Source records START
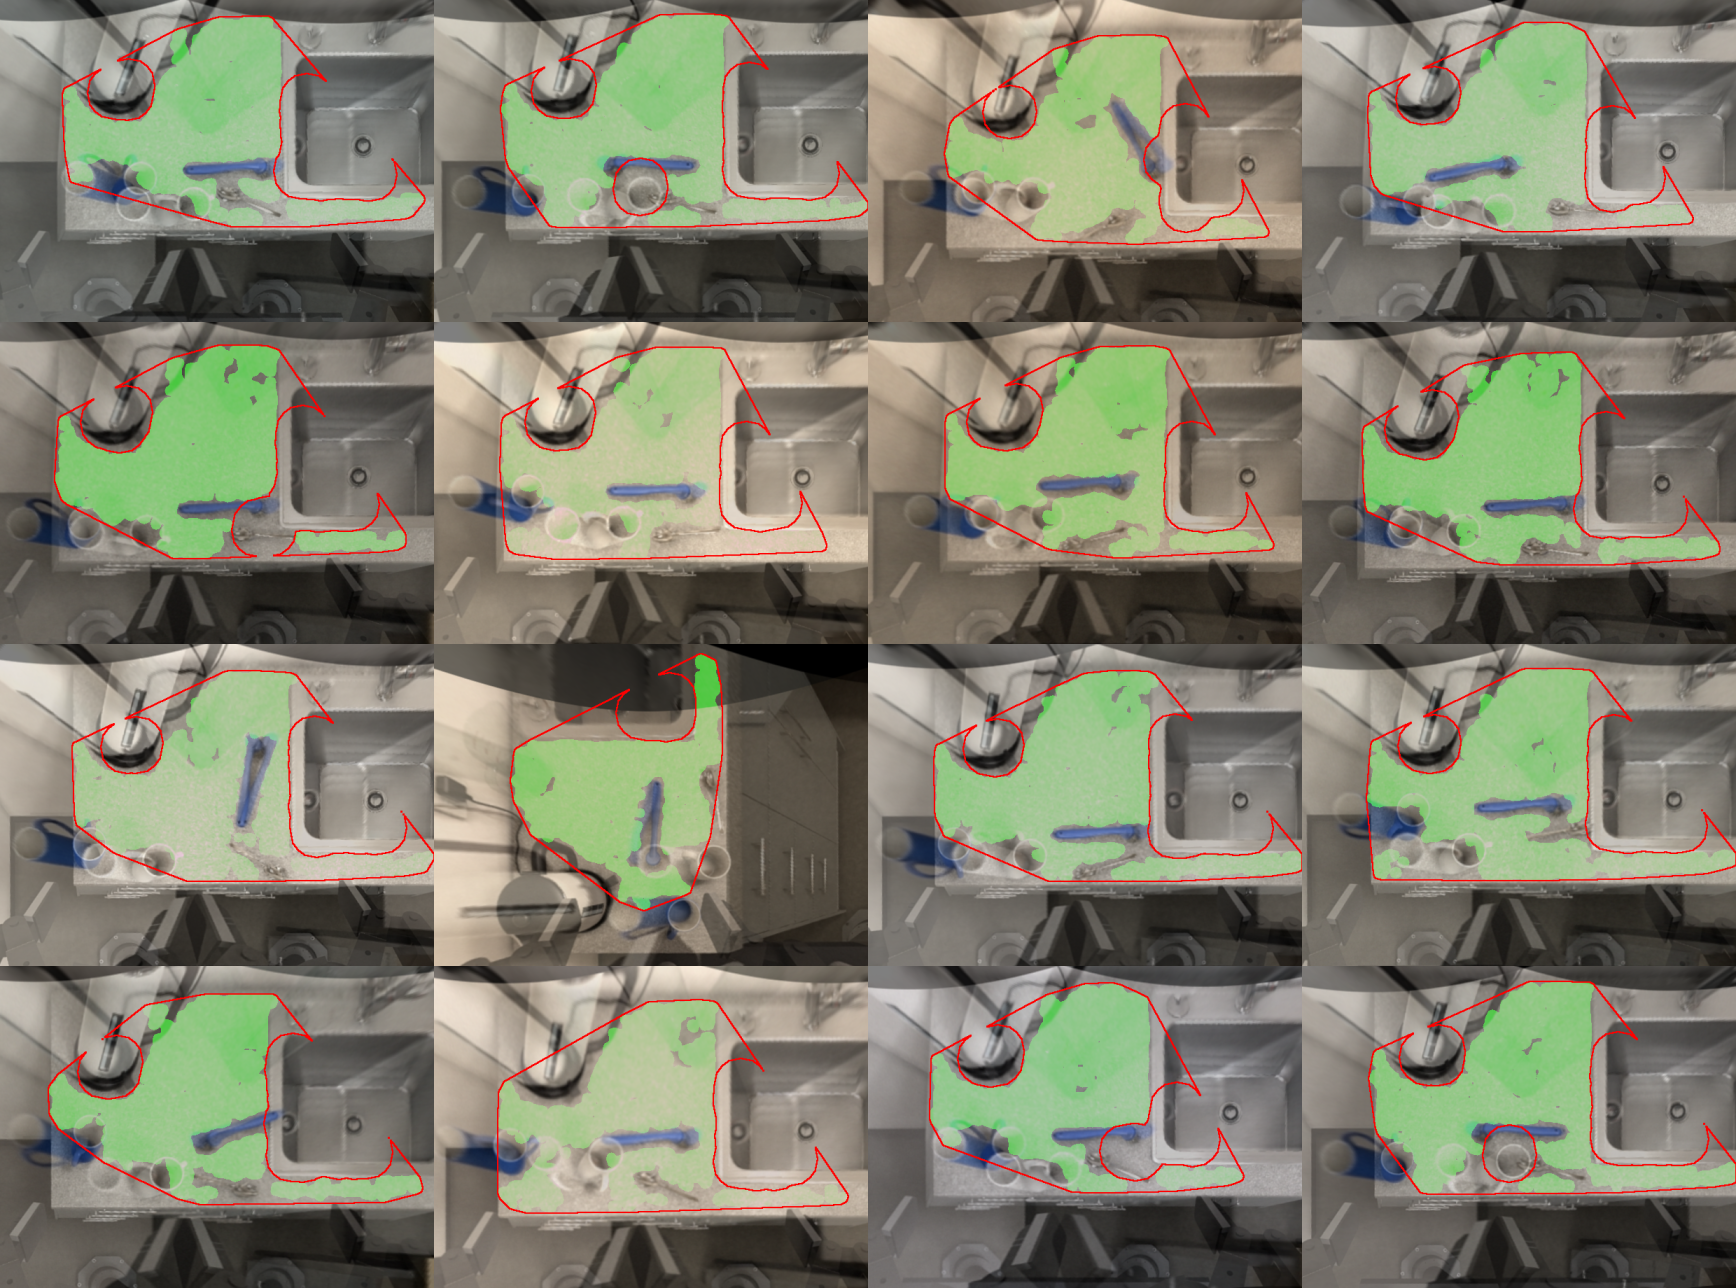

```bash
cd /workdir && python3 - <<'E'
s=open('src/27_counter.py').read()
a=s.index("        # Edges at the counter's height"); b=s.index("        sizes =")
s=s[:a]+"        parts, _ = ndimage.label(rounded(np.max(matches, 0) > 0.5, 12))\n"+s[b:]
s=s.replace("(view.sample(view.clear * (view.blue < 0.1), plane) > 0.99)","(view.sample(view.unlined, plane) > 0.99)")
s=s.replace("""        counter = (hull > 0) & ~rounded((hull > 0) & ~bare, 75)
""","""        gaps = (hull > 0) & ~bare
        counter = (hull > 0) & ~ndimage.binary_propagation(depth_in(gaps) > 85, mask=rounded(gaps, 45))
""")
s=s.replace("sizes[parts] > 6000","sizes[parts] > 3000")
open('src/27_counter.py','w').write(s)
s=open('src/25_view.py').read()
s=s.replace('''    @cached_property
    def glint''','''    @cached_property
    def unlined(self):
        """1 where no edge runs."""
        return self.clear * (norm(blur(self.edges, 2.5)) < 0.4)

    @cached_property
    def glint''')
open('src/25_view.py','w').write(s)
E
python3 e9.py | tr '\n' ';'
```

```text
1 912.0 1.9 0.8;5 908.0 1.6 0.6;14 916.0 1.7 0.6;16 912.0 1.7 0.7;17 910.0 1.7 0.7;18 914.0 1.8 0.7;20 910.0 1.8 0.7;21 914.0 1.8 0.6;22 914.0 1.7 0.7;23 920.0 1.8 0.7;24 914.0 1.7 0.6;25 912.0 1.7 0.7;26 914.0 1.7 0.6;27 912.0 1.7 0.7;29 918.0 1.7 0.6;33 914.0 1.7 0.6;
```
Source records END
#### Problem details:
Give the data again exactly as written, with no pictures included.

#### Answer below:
```bash
cd /workdir && python3 - <<'E'
s=open('src/27_counter.py').read()
a=s.index("        # Edges at the counter's height"); b=s.index("        sizes =")
s=s[:a]+"        parts, _ = ndimage.label(rounded(np.max(matches, 0) > 0.5, 12))\n"+s[b:]
s=s.replace("(view.sample(view.clear * (view.blue < 0.1), plane) > 0.99)","(view.sample(view.unlined, plane) > 0.99)")
s=s.replace("""        counter = (hull > 0) & ~rounded((hull > 0) & ~bare, 75)
""","""        gaps = (hull > 0) & ~bare
        counter = (hull > 0) & ~ndimage.binary_propagation(depth_in(gaps) > 85, mask=rounded(gaps, 45))
""")
s=s.replace("sizes[parts] > 6000","sizes[parts] > 3000")
open('src/27_counter.py','w').write(s)
s=open('src/25_view.py').read()
s=s.replace('''    @cached_property
    def glint''','''    @cached_property
    def unlined(self):
        """1 where no edge runs."""
        return self.clear * (norm(blur(self.edges, 2.5)) < 0.4)

    @cached_property
    def glint''')
open('src/25_view.py','w').write(s)
E
python3 e9.py | tr '\n' ';'
```

```text
1 912.0 1.9 0.8;5 908.0 1.6 0.6;14 916.0 1.7 0.6;16 912.0 1.7 0.7;17 910.0 1.7 0.7;18 914.0 1.8 0.7;20 910.0 1.8 0.7;21 914.0 1.8 0.6;22 914.0 1.7 0.7;23 920.0 1.8 0.7;24 914.0 1.7 0.6;25 912.0 1.7 0.7;26 914.0 1.7 0.6;27 912.0 1.7 0.7;29 918.0 1.7 0.6;33 914.0 1.7 0.6;
```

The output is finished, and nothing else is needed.